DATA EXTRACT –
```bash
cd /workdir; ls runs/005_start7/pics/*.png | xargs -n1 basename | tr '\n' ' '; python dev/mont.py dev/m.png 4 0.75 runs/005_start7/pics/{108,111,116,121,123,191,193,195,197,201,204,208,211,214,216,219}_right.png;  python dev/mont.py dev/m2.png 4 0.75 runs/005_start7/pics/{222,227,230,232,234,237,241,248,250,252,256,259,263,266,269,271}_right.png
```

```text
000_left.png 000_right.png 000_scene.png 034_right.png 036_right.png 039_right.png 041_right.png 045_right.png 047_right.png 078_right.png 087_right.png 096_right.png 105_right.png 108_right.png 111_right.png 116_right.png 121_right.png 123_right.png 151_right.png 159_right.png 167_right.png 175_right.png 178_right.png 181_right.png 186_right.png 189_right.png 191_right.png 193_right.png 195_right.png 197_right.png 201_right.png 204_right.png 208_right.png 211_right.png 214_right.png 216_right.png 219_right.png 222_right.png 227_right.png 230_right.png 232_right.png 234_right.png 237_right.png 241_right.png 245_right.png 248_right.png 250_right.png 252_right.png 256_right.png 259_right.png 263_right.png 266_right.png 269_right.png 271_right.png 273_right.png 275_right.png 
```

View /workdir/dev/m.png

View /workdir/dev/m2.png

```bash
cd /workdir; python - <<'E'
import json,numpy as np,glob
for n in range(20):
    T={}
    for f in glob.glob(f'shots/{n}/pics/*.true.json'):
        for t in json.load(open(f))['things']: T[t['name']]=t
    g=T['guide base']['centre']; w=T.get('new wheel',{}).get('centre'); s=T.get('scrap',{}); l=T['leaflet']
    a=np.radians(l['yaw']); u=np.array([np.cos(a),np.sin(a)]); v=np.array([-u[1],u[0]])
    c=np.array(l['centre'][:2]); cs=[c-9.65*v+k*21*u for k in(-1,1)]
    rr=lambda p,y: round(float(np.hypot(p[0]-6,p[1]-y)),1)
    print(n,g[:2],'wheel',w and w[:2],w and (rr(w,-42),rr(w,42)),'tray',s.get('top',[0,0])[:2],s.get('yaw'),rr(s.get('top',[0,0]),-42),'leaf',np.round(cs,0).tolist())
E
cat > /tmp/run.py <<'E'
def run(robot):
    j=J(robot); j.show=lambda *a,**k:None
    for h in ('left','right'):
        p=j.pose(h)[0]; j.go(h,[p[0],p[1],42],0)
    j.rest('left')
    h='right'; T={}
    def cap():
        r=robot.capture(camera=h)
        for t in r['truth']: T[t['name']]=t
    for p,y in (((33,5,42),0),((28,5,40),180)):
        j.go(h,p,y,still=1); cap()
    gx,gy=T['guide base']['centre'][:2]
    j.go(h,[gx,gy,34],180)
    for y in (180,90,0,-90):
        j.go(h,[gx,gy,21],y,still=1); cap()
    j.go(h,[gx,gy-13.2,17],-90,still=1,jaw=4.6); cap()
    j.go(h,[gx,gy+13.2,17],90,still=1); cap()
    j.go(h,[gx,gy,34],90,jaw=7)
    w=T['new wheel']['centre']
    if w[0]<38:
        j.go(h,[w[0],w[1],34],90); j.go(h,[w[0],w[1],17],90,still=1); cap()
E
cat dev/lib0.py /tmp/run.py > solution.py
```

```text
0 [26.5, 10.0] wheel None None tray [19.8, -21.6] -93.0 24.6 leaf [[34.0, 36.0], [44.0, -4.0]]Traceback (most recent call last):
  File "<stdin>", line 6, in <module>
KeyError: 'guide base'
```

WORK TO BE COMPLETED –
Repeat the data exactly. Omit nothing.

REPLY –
```bash
cd /workdir; ls runs/005_start7/pics/*.png | xargs -n1 basename | tr '\n' ' '; python dev/mont.py dev/m.png 4 0.75 runs/005_start7/pics/{108,111,116,121,123,191,193,195,197,201,204,208,211,214,216,219}_right.png;  python dev/mont.py dev/m2.png 4 0.75 runs/005_start7/pics/{222,227,230,232,234,237,241,248,250,252,256,259,263,266,269,271}_right.png
```

```text
000_left.png 000_right.png 000_scene.png 034_right.png 036_right.png 039_right.png 041_right.png 045_right.png 047_right.png 078_right.png 087_right.png 096_right.png 105_right.png 108_right.png 111_right.png 116_right.png 121_right.png 123_right.png 151_right.png 159_right.png 167_right.png 175_right.png 178_right.png 181_right.png 186_right.png 189_right.png 191_right.png 193_right.png 195_right.png 197_right.png 201_right.png 204_right.png 208_right.png 211_right.png 214_right.png 216_right.png 219_right.png 222_right.png 227_right.png 230_right.png 232_right.png 234_right.png 237_right.png 241_right.png 245_right.png 248_right.png 250_right.png 252_right.png 256_right.png 259_right.png 263_right.png 266_right.png 269_right.png 271_right.png 273_right.png 275_right.png 
```

View /workdir/dev/m.png

View /workdir/dev/m2.png

```bash
cd /workdir; python - <<'E'
import json,numpy as np,glob
for n in range(20):
    T={}
    for f in glob.glob(f'shots/{n}/pics/*.true.json'):
        for t in json.load(open(f))['things']: T[t['name']]=t
    g=T['guide base']['centre']; w=T.get('new wheel',{}).get('centre'); s=T.get('scrap',{}); l=T['leaflet']
    a=np.radians(l['yaw']); u=np.array([np.cos(a),np.sin(a)]); v=np.array([-u[1],u[0]])
    c=np.array(l['centre'][:2]); cs=[c-9.65*v+k*21*u for k in(-1,1)]
    rr=lambda p,y: round(float(np.hypot(p[0]-6,p[1]-y)),1)
    print(n,g[:2],'wheel',w and w[:2],w and (rr(w,-42),rr(w,42)),'tray',s.get('top',[0,0])[:2],s.get('yaw'),rr(s.get('top',[0,0]),-42),'leaf',np.round(cs,0).tolist())
E
cat > /tmp/run.py <<'E'
def run(robot):
    j=J(robot); j.show=lambda *a,**k:None
    for h in ('left','right'):
        p=j.pose(h)[0]; j.go(h,[p[0],p[1],42],0)
    j.rest('left')
    h='right'; T={}
    def cap():
        r=robot.capture(camera=h)
        for t in r['truth']: T[t['name']]=t
    for p,y in (((33,5,42),0),((28,5,40),180)):
        j.go(h,p,y,still=1); cap()
    gx,gy=T['guide base']['centre'][:2]
    j.go(h,[gx,gy,34],180)
    for y in (180,90,0,-90):
        j.go(h,[gx,gy,21],y,still=1); cap()
    j.go(h,[gx,gy-13.2,17],-90,still=1,jaw=4.6); cap()
    j.go(h,[gx,gy+13.2,17],90,still=1); cap()
    j.go(h,[gx,gy,34],90,jaw=7)
    w=T['new wheel']['centre']
    if w[0]<38:
        j.go(h,[w[0],w[1],34],90); j.go(h,[w[0],w[1],17],90,still=1); cap()
E
cat dev/lib0.py /tmp/run.py > solution.py
```

```text
0 [26.5, 10.0] wheel None None tray [19.8, -21.6] -93.0 24.6 leaf [[34.0, 36.0], [44.0, -4.0]]Traceback (most recent call last):
  File "<stdin>", line 6, in <module>
KeyError: 'guide base'
```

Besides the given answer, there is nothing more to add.